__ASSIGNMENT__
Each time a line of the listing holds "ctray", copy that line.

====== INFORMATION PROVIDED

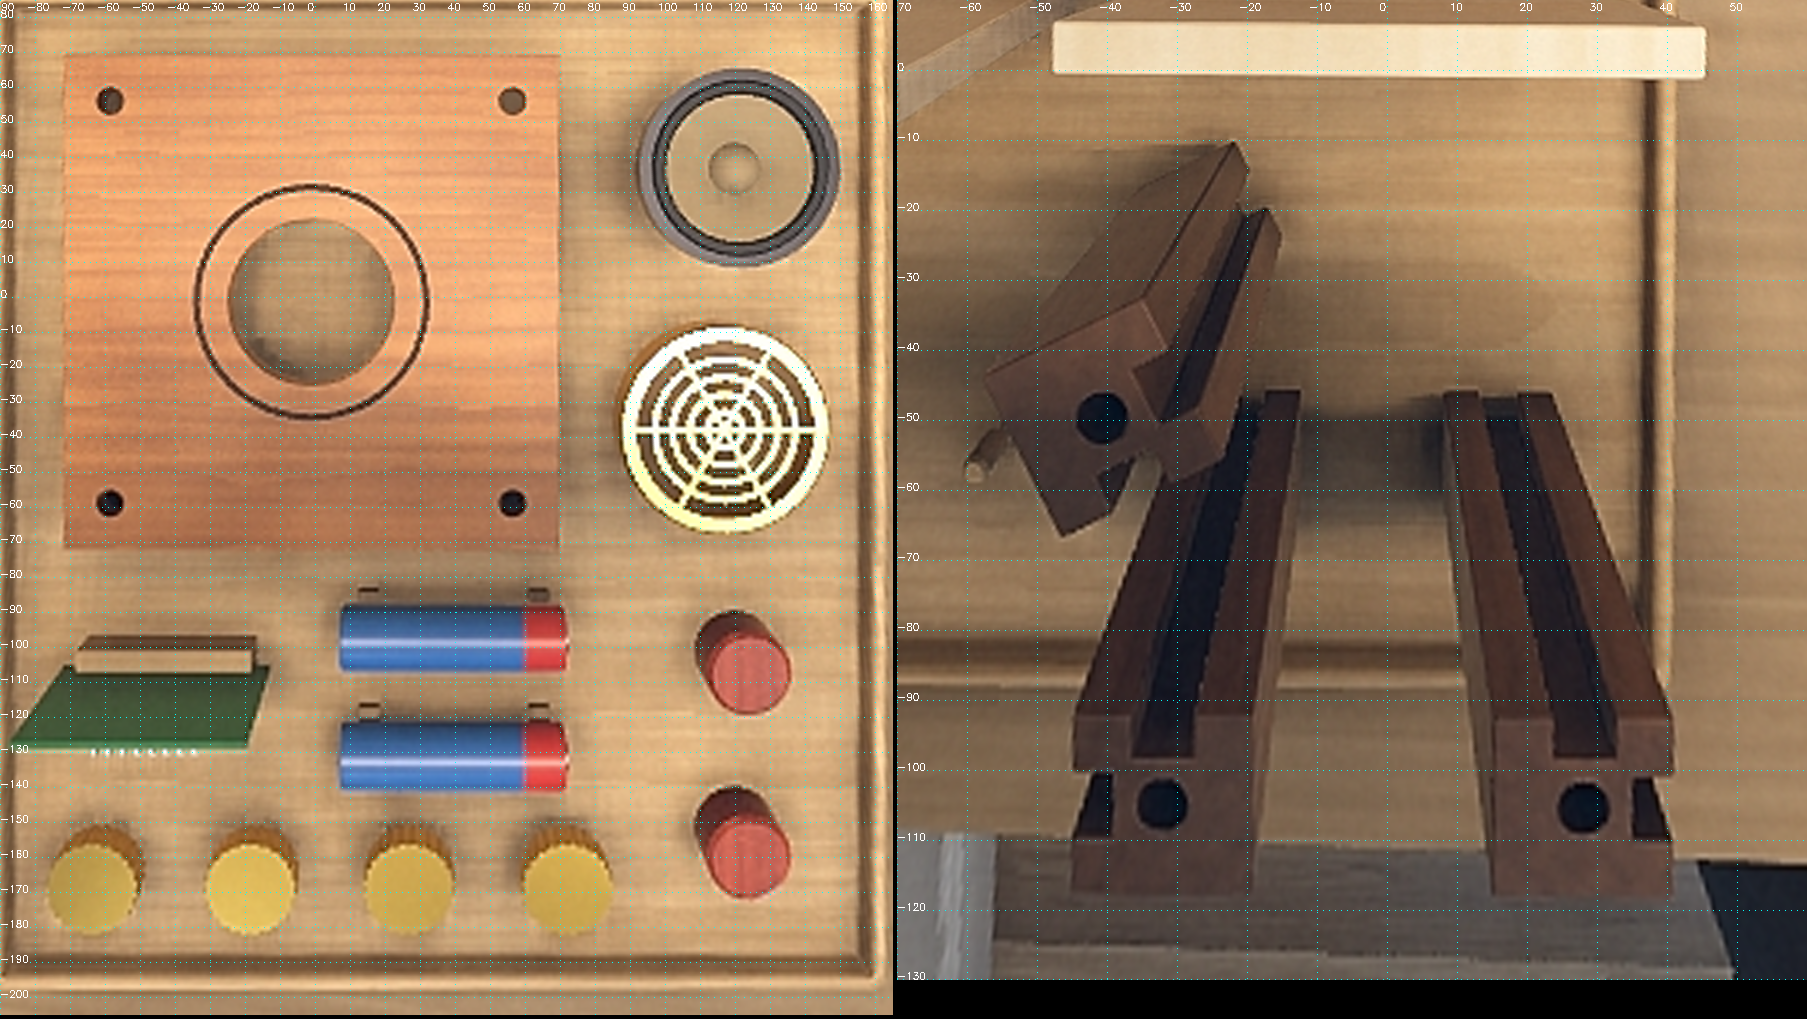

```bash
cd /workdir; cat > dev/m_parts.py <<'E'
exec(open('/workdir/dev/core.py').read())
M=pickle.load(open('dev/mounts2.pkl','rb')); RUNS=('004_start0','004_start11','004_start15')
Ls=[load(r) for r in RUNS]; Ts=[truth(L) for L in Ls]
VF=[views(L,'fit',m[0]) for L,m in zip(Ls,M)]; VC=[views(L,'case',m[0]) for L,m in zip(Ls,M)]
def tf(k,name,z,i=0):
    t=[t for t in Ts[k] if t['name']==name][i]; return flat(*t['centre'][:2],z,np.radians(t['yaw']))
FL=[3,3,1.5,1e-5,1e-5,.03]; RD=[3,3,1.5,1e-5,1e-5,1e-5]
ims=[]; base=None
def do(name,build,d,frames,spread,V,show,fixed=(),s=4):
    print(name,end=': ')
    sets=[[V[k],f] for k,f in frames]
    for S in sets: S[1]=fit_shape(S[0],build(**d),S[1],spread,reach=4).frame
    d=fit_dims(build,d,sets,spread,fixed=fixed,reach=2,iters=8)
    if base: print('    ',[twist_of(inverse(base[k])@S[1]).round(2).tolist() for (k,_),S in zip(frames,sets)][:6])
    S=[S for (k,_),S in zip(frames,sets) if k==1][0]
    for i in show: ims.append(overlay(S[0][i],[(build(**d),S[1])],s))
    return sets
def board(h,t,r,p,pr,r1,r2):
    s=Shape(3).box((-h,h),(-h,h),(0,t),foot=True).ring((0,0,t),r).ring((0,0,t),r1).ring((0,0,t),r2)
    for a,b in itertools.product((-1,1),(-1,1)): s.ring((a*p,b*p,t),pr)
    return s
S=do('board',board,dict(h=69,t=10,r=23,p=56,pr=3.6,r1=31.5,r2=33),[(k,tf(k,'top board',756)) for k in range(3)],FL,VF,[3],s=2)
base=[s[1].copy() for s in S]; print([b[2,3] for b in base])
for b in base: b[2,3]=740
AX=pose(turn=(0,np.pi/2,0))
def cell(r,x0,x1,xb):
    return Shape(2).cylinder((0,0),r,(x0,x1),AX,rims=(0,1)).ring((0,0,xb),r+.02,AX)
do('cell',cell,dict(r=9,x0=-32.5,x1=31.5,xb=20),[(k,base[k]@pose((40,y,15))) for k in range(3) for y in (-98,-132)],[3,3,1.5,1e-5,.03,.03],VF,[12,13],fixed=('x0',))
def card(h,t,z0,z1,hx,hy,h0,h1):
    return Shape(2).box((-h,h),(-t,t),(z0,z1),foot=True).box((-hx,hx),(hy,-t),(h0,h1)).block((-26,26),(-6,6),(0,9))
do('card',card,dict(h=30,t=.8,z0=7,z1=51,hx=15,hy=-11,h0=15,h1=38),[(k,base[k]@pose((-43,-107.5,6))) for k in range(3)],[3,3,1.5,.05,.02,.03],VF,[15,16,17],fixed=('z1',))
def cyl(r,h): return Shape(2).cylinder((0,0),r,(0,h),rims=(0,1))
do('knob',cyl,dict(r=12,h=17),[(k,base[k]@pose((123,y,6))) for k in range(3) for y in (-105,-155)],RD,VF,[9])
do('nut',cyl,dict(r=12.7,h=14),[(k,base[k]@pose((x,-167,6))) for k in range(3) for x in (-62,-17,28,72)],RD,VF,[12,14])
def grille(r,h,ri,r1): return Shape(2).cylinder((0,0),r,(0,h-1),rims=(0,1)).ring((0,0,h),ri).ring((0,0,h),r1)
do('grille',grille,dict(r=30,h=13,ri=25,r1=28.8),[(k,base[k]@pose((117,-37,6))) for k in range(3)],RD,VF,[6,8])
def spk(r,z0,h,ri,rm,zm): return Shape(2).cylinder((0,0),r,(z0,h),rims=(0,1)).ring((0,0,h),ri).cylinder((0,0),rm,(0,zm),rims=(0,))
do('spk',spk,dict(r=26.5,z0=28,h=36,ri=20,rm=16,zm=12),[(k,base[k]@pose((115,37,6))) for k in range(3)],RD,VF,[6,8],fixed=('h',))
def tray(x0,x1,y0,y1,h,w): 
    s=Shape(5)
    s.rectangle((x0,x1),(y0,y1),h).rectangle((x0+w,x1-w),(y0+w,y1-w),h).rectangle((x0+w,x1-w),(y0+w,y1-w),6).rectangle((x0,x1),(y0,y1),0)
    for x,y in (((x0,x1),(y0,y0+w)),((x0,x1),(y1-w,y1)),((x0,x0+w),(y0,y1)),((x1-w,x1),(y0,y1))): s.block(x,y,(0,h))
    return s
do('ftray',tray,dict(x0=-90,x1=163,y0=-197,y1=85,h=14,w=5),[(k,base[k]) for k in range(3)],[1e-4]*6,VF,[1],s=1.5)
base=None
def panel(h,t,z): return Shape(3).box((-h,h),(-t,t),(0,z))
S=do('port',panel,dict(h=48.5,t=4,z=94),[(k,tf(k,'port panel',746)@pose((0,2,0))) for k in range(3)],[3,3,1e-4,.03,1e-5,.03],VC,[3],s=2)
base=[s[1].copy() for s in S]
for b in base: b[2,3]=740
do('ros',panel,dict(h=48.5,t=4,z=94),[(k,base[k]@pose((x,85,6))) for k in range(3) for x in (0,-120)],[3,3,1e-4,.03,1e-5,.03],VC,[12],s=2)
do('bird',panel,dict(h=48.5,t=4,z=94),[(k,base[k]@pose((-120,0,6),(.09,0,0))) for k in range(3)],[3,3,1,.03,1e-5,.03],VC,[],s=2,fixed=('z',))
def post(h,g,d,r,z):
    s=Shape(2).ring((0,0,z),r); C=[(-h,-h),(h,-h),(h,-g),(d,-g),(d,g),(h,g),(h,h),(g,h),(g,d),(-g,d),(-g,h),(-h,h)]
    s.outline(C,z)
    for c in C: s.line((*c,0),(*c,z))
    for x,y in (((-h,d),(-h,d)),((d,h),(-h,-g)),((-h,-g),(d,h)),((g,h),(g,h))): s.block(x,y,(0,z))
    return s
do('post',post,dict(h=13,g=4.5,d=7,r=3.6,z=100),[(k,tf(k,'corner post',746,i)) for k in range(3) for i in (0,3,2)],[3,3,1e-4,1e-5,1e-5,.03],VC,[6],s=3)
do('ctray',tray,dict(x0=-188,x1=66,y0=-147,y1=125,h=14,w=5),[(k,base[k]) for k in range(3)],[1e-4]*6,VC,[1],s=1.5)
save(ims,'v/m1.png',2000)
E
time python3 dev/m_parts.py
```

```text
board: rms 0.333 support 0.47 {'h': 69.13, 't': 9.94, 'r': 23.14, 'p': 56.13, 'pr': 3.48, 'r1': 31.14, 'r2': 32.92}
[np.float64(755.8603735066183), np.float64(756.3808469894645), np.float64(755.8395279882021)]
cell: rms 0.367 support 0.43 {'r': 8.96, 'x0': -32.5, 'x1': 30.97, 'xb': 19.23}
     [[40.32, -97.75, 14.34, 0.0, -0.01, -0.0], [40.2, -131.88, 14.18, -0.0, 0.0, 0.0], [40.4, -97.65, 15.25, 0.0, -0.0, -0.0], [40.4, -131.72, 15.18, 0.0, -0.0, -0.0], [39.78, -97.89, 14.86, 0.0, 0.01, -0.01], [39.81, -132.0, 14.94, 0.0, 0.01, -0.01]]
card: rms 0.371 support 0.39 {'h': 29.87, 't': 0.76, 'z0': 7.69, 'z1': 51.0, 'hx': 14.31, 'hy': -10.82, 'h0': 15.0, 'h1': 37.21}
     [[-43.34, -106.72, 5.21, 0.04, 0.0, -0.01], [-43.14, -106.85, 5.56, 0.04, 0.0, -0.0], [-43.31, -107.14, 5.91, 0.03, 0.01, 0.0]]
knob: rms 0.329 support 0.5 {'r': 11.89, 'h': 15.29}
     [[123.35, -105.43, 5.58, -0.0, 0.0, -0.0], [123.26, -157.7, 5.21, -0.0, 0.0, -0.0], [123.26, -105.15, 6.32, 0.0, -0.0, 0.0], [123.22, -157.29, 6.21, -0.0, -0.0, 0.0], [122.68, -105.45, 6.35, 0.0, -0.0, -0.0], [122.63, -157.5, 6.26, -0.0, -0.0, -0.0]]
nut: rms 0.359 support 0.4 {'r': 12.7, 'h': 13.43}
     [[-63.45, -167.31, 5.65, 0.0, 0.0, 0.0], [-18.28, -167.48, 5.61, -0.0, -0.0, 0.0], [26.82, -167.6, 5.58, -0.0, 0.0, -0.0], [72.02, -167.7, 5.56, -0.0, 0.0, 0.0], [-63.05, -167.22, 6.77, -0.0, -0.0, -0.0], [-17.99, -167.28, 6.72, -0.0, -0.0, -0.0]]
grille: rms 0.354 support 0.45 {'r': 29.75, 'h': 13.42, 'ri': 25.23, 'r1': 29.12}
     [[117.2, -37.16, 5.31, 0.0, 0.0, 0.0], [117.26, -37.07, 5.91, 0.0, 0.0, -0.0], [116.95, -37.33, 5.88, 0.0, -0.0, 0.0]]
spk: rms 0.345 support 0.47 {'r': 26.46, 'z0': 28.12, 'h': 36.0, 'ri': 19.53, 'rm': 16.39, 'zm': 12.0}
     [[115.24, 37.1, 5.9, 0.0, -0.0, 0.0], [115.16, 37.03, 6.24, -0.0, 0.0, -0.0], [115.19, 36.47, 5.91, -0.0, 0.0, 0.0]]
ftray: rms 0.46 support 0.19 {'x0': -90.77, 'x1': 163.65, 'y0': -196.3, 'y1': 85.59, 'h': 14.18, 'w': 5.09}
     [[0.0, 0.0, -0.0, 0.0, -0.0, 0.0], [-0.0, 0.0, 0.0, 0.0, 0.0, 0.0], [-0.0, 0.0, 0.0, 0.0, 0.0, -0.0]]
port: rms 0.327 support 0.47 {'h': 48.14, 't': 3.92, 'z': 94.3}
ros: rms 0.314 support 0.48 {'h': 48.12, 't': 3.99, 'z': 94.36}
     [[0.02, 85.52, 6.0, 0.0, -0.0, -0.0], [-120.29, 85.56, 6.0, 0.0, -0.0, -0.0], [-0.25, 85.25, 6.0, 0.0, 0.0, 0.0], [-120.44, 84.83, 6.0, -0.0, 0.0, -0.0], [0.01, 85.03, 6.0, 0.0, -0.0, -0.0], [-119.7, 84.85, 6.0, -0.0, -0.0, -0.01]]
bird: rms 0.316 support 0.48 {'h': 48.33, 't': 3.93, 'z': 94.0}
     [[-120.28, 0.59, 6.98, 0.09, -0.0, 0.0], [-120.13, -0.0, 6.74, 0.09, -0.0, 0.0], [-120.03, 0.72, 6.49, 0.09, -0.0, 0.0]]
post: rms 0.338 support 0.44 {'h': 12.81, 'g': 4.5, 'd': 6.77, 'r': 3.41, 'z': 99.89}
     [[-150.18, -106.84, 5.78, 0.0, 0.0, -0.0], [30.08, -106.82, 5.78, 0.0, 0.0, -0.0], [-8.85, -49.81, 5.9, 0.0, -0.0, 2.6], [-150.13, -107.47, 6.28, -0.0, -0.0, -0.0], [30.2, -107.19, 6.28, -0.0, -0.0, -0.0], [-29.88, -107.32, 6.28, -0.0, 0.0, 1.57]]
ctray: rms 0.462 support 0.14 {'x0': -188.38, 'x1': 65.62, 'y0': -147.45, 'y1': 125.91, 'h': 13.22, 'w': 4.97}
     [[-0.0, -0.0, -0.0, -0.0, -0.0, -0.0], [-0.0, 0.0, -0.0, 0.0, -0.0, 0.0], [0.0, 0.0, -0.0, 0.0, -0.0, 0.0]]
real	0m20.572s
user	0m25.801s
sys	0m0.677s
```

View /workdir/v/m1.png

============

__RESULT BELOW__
do('ctray',tray,dict(x0=-188,x1=66,y0=-147,y1=125,h=14,w=5),[(k,base[k]) for k in range(3)],[1e-4]*6,VC,[1],s=1.5)
ctray: rms 0.462 support 0.14 {'x0': -188.38, 'x1': 65.62, 'y0': -147.45, 'y1': 125.91, 'h': 13.22, 'w': 4.97}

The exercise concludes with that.